Alla Valley Games iniziano a vederla grigia, ma si ostenta fiducia. L’ottimo responso degli appassionati alla notizia del ritorno di uno tra i titoli più amati degli anni ’80 convince la casa editrice a giocare una carta a sorpresa: a pochi giorni dal via alla raccolta, la realizzazione di “Up front” viene “appaltata” a Radiant Gaming neonata società costola della stessa casa guidata da Falch. Il management di Valley Games giustifica la scelta spiegando come, in base ai requisiti imposti da Kickstarter, la mossa fosse largamente prevista, dal momento che, per il lancio di nuovi progetti, è necessario avere sede legale sul suolo americano, mentre Falch & Co. Sono domiciliati in Canada. Questa, dunque, la ragione ufficiale di creazione del nuovo marchio dai natali statunitensi, per esattezza texani (aspetto chiave per i successivi sviluppi). Ovviamente, a qualcuno rimane il sospetto che la vertenza in atto con Sauer e Knizia abbia inciso in maniera determinante sulla decisione di affidare la paternità del nuovo “Up front” a una nuova compagnia di fresca istituzione, nel timore di qualche impedimento legale. Nel frattempo, il progetto, come da attese, vola e raggiunge in un battibaleno il goal dei 30mila dollari: a dispetto dei dubbi e delle voci sulla Valley Games, il successo è a dir poco strepitoso. Sulle ali dell’entusiasmo, il board di Valley Games si spinge ad annunciare altri e importanti progetti, sempre sotto l’insegna Radiant, “controllata” a stelle e strisce della società canadese. Ci hanno preso gusto, insomma, e sparano in alto, molto in alto. Non sorprende, quindi, l’hype generato dall’annuncio dell’introvabile “Princes of Reinassance”, perla nella carriera di uno dei designer più universalmente apprezzati, Martin Wallace, in procinto di comparire su Kickstarter per un’edizione nuova di zecca. Euforia a mille in rete e tra i collezionisti, destinata, però, a scemare in fretta.
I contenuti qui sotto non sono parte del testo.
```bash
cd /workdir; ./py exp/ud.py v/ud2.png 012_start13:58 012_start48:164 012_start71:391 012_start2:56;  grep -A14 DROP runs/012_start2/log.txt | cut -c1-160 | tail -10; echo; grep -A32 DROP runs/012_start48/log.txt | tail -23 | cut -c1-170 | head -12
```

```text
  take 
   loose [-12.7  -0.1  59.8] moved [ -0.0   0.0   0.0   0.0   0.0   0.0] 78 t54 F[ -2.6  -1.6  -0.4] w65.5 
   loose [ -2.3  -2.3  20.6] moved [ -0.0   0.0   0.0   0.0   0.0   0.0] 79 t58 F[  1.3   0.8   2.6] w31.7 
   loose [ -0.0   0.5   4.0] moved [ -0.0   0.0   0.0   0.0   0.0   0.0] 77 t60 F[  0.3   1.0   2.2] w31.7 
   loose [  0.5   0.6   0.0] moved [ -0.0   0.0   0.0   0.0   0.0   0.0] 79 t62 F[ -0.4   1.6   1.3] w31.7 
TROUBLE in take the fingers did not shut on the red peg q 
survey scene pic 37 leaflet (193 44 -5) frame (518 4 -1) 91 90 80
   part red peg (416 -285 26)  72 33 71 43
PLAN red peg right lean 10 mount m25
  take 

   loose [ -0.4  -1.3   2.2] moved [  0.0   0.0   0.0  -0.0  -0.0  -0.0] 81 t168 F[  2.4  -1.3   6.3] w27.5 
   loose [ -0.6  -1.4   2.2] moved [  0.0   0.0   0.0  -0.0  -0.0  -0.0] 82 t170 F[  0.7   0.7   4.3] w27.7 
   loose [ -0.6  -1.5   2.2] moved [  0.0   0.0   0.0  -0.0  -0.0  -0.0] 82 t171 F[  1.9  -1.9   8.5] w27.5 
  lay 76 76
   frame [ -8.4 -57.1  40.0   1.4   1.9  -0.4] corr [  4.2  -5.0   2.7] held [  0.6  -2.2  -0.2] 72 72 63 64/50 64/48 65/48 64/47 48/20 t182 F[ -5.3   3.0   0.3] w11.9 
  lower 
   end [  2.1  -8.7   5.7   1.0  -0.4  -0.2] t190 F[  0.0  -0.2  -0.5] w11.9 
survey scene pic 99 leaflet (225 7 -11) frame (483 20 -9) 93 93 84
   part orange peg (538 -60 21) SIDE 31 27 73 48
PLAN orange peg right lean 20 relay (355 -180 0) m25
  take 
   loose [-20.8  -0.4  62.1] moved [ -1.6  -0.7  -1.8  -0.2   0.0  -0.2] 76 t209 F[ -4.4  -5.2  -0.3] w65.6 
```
Già, perché, a Dallas la corte distrettuale, visti i fondi incamerati così rapidamente e le mire espansionistiche della Radiant Games, accoglie il ricorso presentato da Sauer e stabilisce che i proprietari della Valley Games – e dunque della Radiant – dovranno presentarsi in aula per difendersi dalle accuse sulle prestazioni non corrisposte. La mano del giudice texano è pesantissima: una vera e propria mazzata si abbatte sulla società americano-canadese, a cui vengono sequestrate proprietà fisiche e intellettuali per un valore complessivo di 253mila dollari, ivi inclusi anche i fiori all’occhiello “Up front” e “Princes of Reinassance”. L’ordinanza emessa dalla corte di Dallas reca la data del 22 febbraio 2013: è a questo punto che sulla realizzazione dei progetti annunciati – o già finanziati, proprio come “Up Front” – cala un enorme punto interrogativo destinato a rimanere anche negli anni seguenti.
In trincea
Quella definita in Texas è indubbiamente una decisione chiave, da scoraggiare anche i più ottimisti tra i backers della casa di produzione al centro di questo braccio di ferro ludico-legale. Ma ci pensa proprio la Radiant Games a rassicurare tutti, il 19 marzo 2014, con un post sulla pagina ufficiale del progetto “Up Front”, in replica alla notizia del sequestro subito a opera della corte americana.Nonostante il vento a dir poco avverso, la società conferma di aver mobilitato i propri avvocati per venire a capo della vicenda, specificando a chiare lettere che non verrà meno all’impegno di riportare sul mercato i titoli promessi. L’annuncio, ovviamente, viene accolto con speranza dagli appassionati per la caparbietà mostrata dalla Radiant, anche se permane un certo scetticismo di fondo sulle reali possibilità di pubblicazione viste le beghe legali.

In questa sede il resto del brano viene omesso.